The word “heaven,” however, although it primarily qualifies God and describes his greatness, not that of the kingdom, must also have been intended by our Lord to color the conception of the latter. If the king be one who concentrates in himself all the glory of heaven, what must his kingdom be? We shall not go far amiss in saying that Jesus desired to awaken in his disciples a sense of the mysterious supernatural character, of the absolute perfection and grandeur, of the supreme value pertaining to this new order of things, and desired them to view and approach it in a spirit appreciative of these holy qualities. Although the phrase “kingdom of heaven” is not found in the Old Testament, the word “heaven” appears there already in significant association with the idea of the future kingdom. In Daniel it is said that “the God of heaven” will set up a kingdom, and this means that the new reign will take its origin in a supernatural manner from the higher world. To Jesus also “heaven” and the supernatural were cognate ideas, cf.

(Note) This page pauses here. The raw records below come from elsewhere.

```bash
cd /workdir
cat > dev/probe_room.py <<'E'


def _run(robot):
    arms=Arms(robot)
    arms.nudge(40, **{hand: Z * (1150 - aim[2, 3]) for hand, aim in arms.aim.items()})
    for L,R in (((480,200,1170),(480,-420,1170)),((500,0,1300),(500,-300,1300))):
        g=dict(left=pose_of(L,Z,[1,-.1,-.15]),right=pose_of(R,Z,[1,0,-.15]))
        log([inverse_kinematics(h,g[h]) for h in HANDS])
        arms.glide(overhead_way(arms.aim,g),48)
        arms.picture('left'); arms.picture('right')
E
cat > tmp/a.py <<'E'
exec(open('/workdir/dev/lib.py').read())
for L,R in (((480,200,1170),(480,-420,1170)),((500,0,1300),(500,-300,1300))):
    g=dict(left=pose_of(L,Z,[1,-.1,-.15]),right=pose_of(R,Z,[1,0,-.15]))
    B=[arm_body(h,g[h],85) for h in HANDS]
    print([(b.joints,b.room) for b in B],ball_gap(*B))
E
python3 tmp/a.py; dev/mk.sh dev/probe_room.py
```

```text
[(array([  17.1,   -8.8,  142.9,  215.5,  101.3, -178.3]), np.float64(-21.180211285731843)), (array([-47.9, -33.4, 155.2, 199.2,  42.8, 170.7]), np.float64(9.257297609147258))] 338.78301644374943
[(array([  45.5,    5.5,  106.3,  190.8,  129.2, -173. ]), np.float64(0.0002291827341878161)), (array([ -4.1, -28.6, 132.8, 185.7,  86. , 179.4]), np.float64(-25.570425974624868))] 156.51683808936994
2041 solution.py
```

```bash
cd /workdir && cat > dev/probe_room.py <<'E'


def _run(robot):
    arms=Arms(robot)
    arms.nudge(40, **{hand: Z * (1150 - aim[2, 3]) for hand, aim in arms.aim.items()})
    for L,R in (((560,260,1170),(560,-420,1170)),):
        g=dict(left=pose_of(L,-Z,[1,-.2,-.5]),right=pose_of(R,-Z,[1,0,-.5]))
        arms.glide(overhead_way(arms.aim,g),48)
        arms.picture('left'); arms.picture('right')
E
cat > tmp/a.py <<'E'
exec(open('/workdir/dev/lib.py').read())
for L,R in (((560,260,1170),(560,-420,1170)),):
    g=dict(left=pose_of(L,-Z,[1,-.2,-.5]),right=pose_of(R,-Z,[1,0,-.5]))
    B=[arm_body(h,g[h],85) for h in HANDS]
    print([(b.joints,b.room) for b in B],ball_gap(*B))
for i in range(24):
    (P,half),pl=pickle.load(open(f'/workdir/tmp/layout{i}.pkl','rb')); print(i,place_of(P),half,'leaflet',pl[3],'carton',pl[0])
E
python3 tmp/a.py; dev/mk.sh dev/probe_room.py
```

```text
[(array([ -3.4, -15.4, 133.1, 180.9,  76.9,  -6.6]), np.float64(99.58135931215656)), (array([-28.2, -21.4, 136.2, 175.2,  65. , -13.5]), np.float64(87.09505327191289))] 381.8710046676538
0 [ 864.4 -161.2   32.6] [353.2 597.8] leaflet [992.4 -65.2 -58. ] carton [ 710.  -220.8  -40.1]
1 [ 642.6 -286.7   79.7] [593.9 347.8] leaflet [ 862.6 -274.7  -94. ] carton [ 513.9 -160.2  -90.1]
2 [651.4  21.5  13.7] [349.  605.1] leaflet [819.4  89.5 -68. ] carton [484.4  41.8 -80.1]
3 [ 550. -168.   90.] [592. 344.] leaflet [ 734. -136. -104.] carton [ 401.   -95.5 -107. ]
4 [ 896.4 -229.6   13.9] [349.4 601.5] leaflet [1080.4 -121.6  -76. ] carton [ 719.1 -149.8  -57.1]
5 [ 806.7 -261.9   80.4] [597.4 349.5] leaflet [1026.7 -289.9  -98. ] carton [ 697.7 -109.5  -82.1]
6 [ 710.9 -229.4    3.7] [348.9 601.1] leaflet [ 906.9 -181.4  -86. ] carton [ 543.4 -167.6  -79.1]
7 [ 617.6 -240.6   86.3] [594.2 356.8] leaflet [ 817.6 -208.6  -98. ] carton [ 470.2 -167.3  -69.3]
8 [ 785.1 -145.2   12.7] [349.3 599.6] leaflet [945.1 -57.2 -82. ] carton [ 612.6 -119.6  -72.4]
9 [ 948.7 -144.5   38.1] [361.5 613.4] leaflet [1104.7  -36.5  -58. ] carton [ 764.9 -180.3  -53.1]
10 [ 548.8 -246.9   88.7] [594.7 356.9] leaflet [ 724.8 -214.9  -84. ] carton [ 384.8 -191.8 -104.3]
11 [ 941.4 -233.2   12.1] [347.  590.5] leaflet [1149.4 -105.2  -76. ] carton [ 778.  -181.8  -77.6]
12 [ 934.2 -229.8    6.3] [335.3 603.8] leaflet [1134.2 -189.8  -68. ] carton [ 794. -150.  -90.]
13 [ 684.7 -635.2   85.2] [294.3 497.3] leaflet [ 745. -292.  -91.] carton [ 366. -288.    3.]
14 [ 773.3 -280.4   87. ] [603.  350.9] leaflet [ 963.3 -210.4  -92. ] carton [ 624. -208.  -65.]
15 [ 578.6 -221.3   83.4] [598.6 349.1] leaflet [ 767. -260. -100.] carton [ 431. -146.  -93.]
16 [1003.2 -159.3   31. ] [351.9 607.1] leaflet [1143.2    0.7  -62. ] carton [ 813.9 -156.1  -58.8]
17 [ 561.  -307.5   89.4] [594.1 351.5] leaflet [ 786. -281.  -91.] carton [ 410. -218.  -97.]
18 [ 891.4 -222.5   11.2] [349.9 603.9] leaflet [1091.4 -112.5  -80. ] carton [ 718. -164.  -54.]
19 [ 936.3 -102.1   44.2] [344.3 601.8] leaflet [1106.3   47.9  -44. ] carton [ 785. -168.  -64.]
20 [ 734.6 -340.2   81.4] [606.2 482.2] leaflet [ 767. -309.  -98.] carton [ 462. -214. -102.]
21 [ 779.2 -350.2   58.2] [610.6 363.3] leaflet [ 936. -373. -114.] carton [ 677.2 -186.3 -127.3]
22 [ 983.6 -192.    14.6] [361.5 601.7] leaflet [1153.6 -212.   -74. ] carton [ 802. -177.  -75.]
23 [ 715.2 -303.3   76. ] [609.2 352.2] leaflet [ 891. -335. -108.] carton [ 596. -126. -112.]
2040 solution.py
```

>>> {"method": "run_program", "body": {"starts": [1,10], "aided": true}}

Matt. 16:17; Mark 11:30. That the thought of the absolute perfection of the heavenly world as determinative of the character of the kingdom may well have been associated with the name “kingdom of heaven” in Jesus’ mind, appears from the close connection between the second and third petitions in the Lord’s prayer: “Thy kingdom come—Thy will be done, as in heaven, so on earth,” cf. also Matt. 5:48. For heaven as the sphere of supreme unchangeable values and the goal of aspiration we may refer to such words as Matt. 5:12; 6:20. In view of the profound significance which Jesus throughout ascribed to the contrast between the heavenly and the earthly world, it is hardly likely that heaven was to him a mere formal circumlocution for God. It meant not God in general, but God as known and revealed in those celestial regions which had been our Lord’s eternal home. Only with this in mind can we hope to understand something of the profound sense in which he called the kingdom “a kingdom of heaven.”